Las enfermedades cardiacas son la principal causa de muerte para los estadounidenses y el ataque cerebral la quinta. Sin embargo, los hispanos y latinos corren todavía mayor riesgo de tener una  enfermedad cardiovascular debido a su presión arterial alta, obesidad y diabetes. Los cambios en el estilo de vida señalados en Los 7 pasos®  de la American Heart Association (controlar el colesterol, controlar la presión arterial y el azúcar en sangre, activarse, comer mejor, perder peso y dejar el hábito de fumar) pueden ayudar a disminuir estos riesgos. Pero cuando los cambios en el estilo de vida no son suficientes, el medicamento puede ser necesario.

Los coautores del estudio son Todd A. Lee, Pharm.D, Ph.D.; Ramon Durazo-Arvizu, Ph.D.; Donghong Wu, M.S.; Jocelyn Wilder, M.P.H.; Samantha A. Reina, M.S.; Jianwen Cai, Ph.D.; Franklin Gonzalez II, M.S.; Gregory A Talavera, M.D., M.P.H.; Robert Ostfeld, M.D., M.S. y Martha L. Daviglus M.D., Ph.D.
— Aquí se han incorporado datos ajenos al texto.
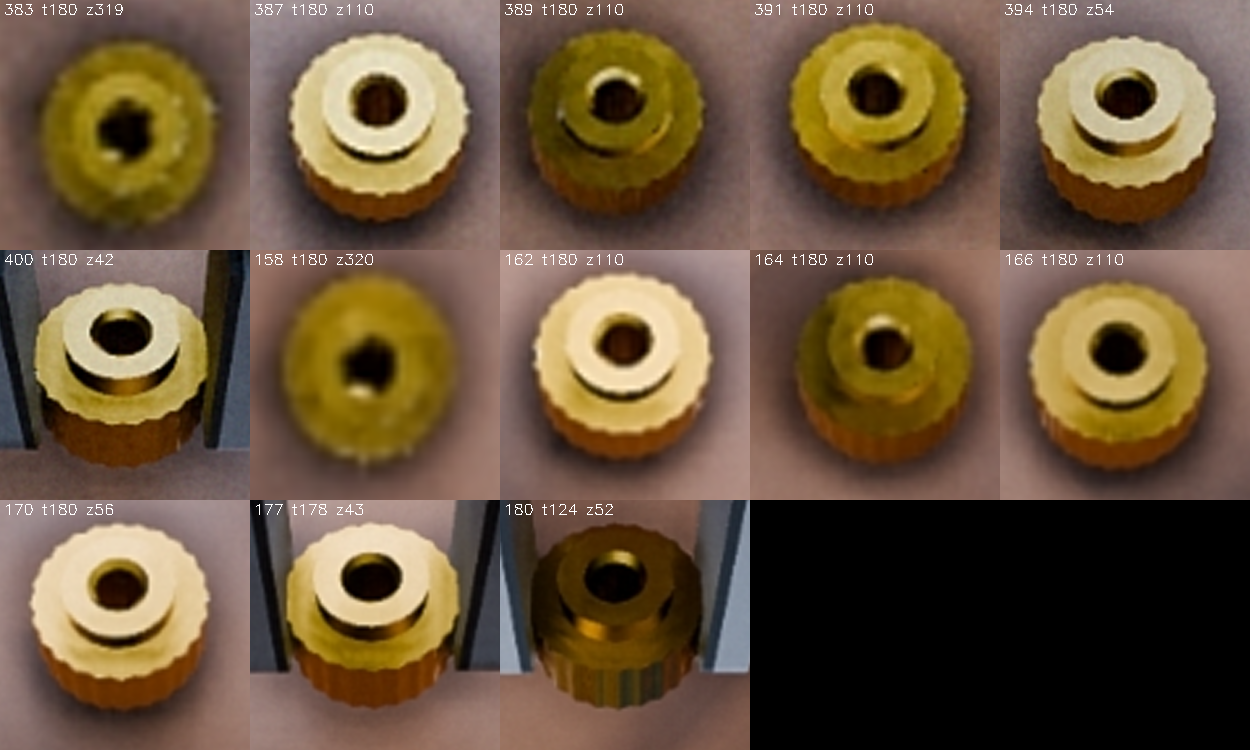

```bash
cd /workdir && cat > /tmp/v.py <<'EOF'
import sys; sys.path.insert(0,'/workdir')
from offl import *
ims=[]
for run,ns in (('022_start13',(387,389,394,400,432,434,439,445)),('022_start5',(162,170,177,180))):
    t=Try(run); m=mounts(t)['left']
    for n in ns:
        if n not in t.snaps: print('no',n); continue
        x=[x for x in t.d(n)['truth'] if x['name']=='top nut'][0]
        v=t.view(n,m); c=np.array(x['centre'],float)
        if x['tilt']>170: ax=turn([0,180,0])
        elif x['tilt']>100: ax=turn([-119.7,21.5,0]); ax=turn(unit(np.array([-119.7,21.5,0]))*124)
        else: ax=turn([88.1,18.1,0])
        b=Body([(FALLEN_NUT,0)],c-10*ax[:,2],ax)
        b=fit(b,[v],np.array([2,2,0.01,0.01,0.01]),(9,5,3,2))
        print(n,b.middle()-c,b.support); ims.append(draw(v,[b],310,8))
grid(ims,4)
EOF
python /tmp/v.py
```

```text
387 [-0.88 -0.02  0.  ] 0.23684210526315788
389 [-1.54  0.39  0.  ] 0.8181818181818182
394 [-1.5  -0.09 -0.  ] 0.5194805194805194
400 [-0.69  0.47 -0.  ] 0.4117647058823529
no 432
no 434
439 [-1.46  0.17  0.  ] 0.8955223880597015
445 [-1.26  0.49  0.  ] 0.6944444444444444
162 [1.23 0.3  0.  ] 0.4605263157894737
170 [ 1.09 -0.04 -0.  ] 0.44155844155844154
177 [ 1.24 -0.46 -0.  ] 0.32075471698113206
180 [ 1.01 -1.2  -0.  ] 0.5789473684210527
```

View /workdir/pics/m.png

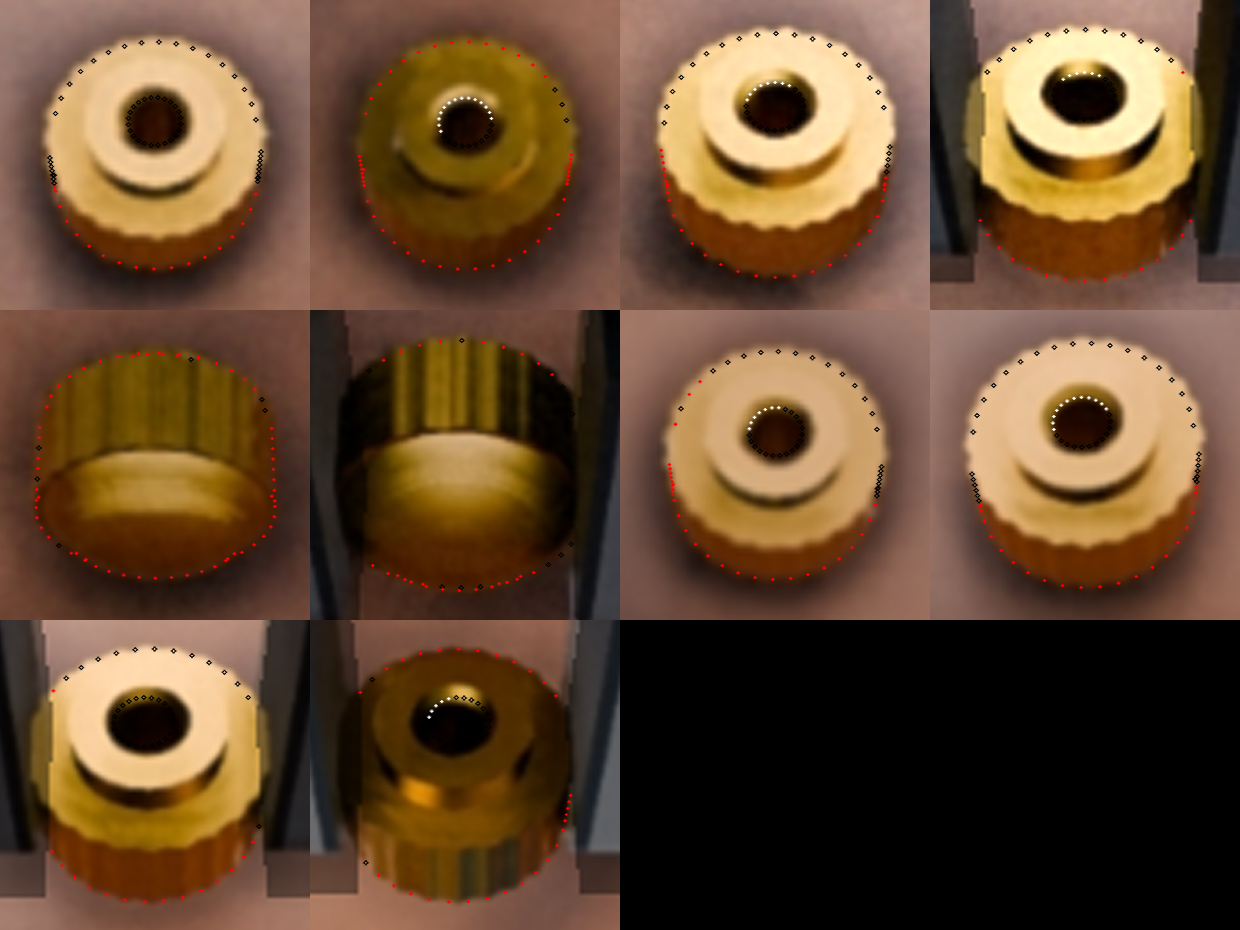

El estudio recibió el apoyo del Instituto Nacional del Corazón, los Pulmones y la Sangre; el Instituto Nacional de Salud de las Minorías y Disparidades en la Salud; el Instituto Nacional de la Sordera y Otros Trastornos de la Comunicación; el Instituto Nacional de Investigación Dental y Craneofacial; el Instituto Nacional de la Diabetes y las Enfermedades Digestivas y Renales; el Instituto Nacional de Trastornos Neurológicos y Accidentes Cerebrovasculares, y la Oficina de Suplementos Dietéticos de los NIH.